Third trick to a happy continuation? Think outside the box. We made this tough personal challenge about more than just us four improvisers and though it wasn’t originally a charity-inspired challenge, by August we’d bitten the bullet and created a donations page (Swimprov London) through Virgin Giving Money. We picked Mind: the Mental Health and Wellbeing charity. If a dawn morning ever looked too frosty, the donations that rolled in from family, friends and colleagues kept us on track and heading for the water. We raised an incredible £3,500 — and all from a tiny, vague wish to be fitter. We made the external world louder and more important than our internal world and this maintained a sense of proportion. The extra ‘data’ of an ever-increasing donations page was thrilling.
Side note: think early about the end-game. You will feel like it’s ages away and feel shy about focussing on it but the quicker you get used to your idea, the better.

“I’ll Have The Full English, Please!”
Step Three: Conclude
Resilience training enjoys a reward. The big day came. I found myself literally trembling on the journey there and then actually crying in the park as I searched for a friendly face. I had a ludicrous flash of anger when my numbers didn’t stick on my wetsuit properly. What a diva.

My knees were weak as we stood on water’s edge, towered over by Christo’s painted barrels sculpture. I floundered for a good seven or eight minutes as I set off alongside hundreds of other women, my friends included.

Gently, floundering gave way to a zen rhythm. By the time I got to the Pergola Café’s 500m mark I was in the zone. Back round on the other side of Christo’s red and pink oil-barrel sculpture and my mentor was suddenly next to me! We high-fived and she continued as I dropped my legs down and released air bubbles from my rubber boots. The feeling of being on the home straight 15 minutes later was bitter-sweet: I was euphoric about finishing but I also didn’t want to stop: I had totally found my happy place. I was a straggler in my wave but I finished in less than 50 minutes and staggered over to a hot tub to find my friends.

Lots of photos, a park stroll and a massive fry-up later and my sense of resilience was cemented. I’d managed my three months’ stress in a multitude of ways and I overcame. Achievable goal: achieved! Yup, humans need closure on stressful journeys. The relief from finishing the swim was immense.
Side note: ultimately, you’re on your own, kid. Get used to that.

Conclusion: So: for some satisfying resilience training, give yourselves a solid, achievable plan of action and then Commit, Continue and Conclude using all the tricks outlined above and a few of your own for good measure. Easy to say when you — like I did —manage to finish the job. But what if I hadn’t reached that happy ending to the story?

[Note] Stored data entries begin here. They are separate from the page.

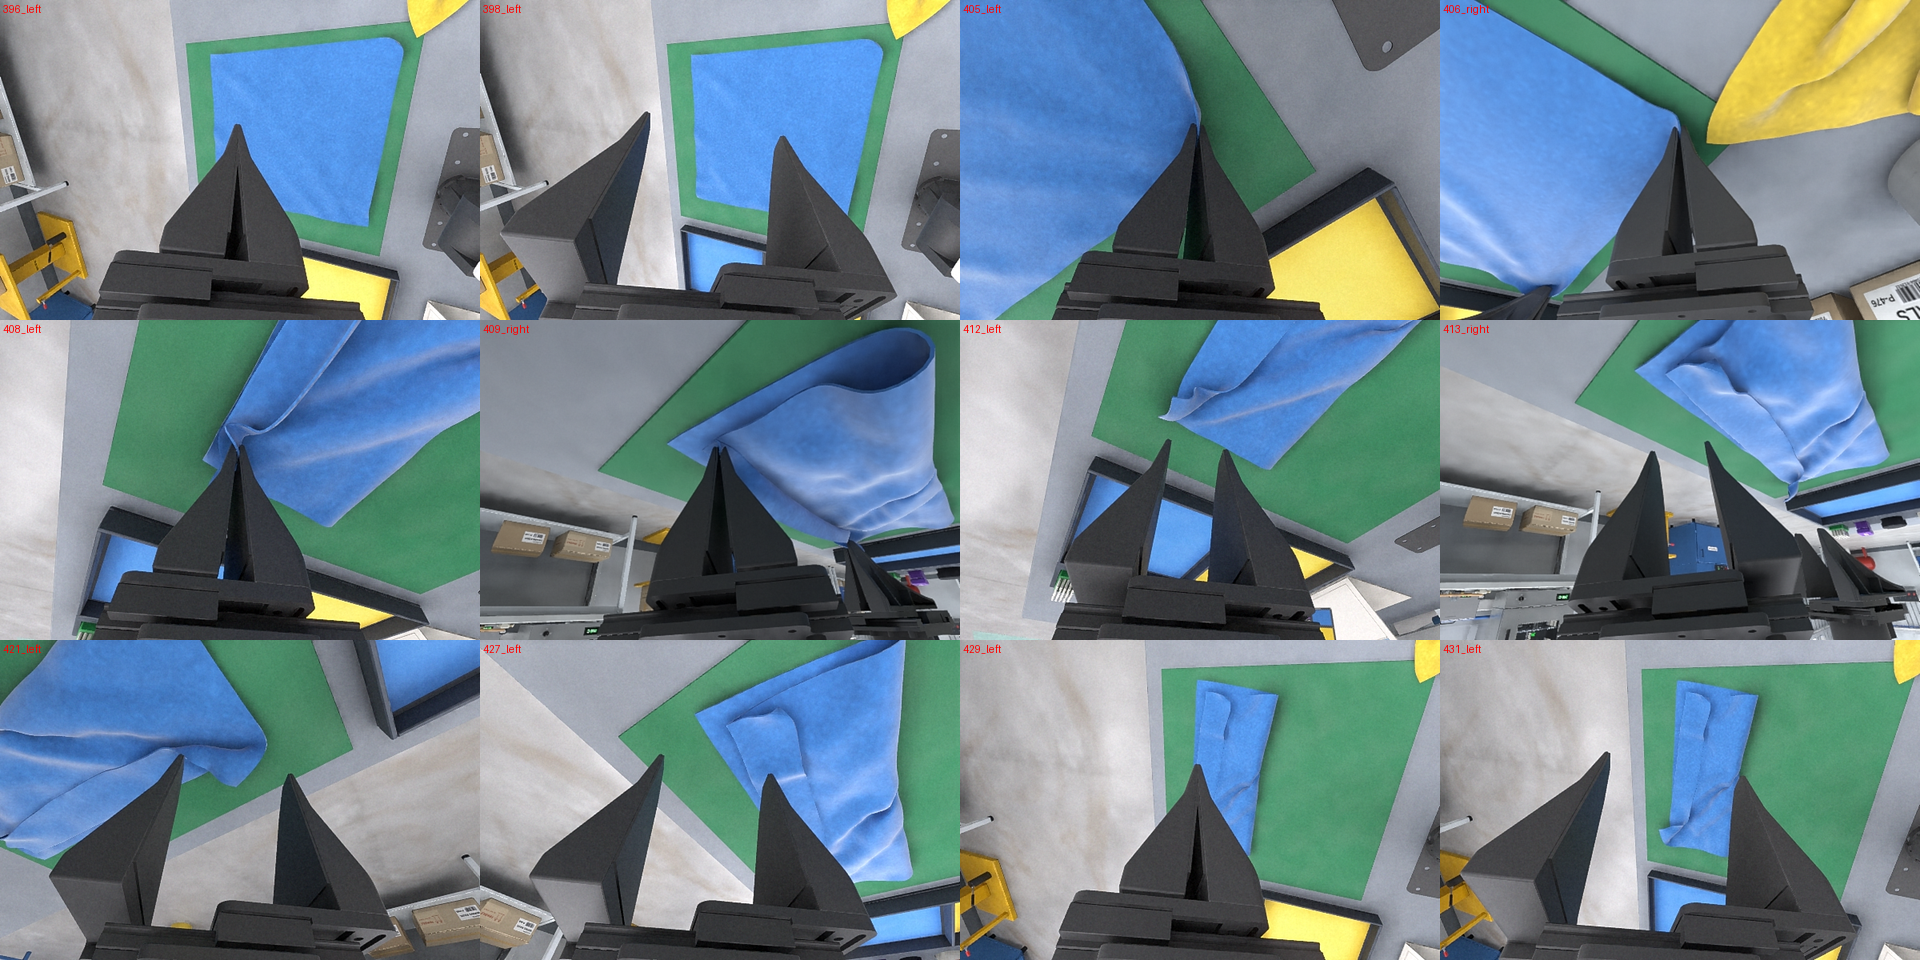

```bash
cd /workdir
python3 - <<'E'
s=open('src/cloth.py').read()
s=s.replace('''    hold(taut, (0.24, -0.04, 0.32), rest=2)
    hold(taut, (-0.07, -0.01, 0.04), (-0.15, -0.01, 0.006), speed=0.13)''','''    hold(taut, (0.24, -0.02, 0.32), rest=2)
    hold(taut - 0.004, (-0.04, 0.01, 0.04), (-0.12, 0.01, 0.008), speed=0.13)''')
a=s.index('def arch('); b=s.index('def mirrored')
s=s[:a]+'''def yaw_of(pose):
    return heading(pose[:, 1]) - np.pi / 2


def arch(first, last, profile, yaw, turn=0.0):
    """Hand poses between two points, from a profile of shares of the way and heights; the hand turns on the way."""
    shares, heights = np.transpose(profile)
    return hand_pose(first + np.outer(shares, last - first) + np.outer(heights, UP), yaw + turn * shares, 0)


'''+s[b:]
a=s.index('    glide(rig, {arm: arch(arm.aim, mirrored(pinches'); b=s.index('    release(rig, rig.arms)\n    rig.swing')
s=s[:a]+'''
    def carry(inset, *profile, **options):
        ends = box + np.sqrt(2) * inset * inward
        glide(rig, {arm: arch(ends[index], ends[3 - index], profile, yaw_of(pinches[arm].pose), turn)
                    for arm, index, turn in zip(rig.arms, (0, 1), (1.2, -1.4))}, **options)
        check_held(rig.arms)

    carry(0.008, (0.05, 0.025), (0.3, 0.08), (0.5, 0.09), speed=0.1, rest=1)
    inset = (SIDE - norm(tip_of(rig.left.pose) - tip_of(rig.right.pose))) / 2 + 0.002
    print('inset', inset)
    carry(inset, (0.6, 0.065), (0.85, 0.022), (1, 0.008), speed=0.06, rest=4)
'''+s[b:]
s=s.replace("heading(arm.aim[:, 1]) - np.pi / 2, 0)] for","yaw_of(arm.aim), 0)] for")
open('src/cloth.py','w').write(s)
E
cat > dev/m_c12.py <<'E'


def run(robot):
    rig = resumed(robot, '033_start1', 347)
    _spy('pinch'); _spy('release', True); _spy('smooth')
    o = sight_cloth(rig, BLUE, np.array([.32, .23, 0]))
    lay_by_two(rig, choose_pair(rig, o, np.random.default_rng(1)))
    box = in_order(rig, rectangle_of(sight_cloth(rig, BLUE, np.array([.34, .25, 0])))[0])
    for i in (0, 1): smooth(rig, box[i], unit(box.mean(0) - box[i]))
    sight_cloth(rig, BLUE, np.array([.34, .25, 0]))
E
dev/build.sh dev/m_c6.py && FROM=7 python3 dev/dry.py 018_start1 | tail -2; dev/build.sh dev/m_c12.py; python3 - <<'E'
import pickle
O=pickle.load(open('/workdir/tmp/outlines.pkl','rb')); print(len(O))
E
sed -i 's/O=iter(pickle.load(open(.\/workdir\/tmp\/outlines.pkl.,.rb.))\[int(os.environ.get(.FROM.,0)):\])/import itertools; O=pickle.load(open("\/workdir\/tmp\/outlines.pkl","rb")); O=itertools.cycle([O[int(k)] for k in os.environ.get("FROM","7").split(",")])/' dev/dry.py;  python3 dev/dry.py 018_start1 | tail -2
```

Well, I guess the door would still be open and I’d need to complete a similar challenge to feel like I’d cemented my sense of resilience. So I suppose that it’s a case of: If things haven’t ended how you wanted then it’s not yet the end.

Ultimately, I feel it’s all about keeping on topic and calmly gathering data until the challenge is won. I’m an improviser — I’m trained to stay flexible; to ‘hold on tightly, let go lightly’. I’m just relieved I (luckilynotluckily) found such satisfying closure in this three-month adventure. Thanks, improv mentor! Thanks, swim buddies! Thanks, supporters and donators! Thanks, me!

All of which achievable happy makes me ask… what’s next?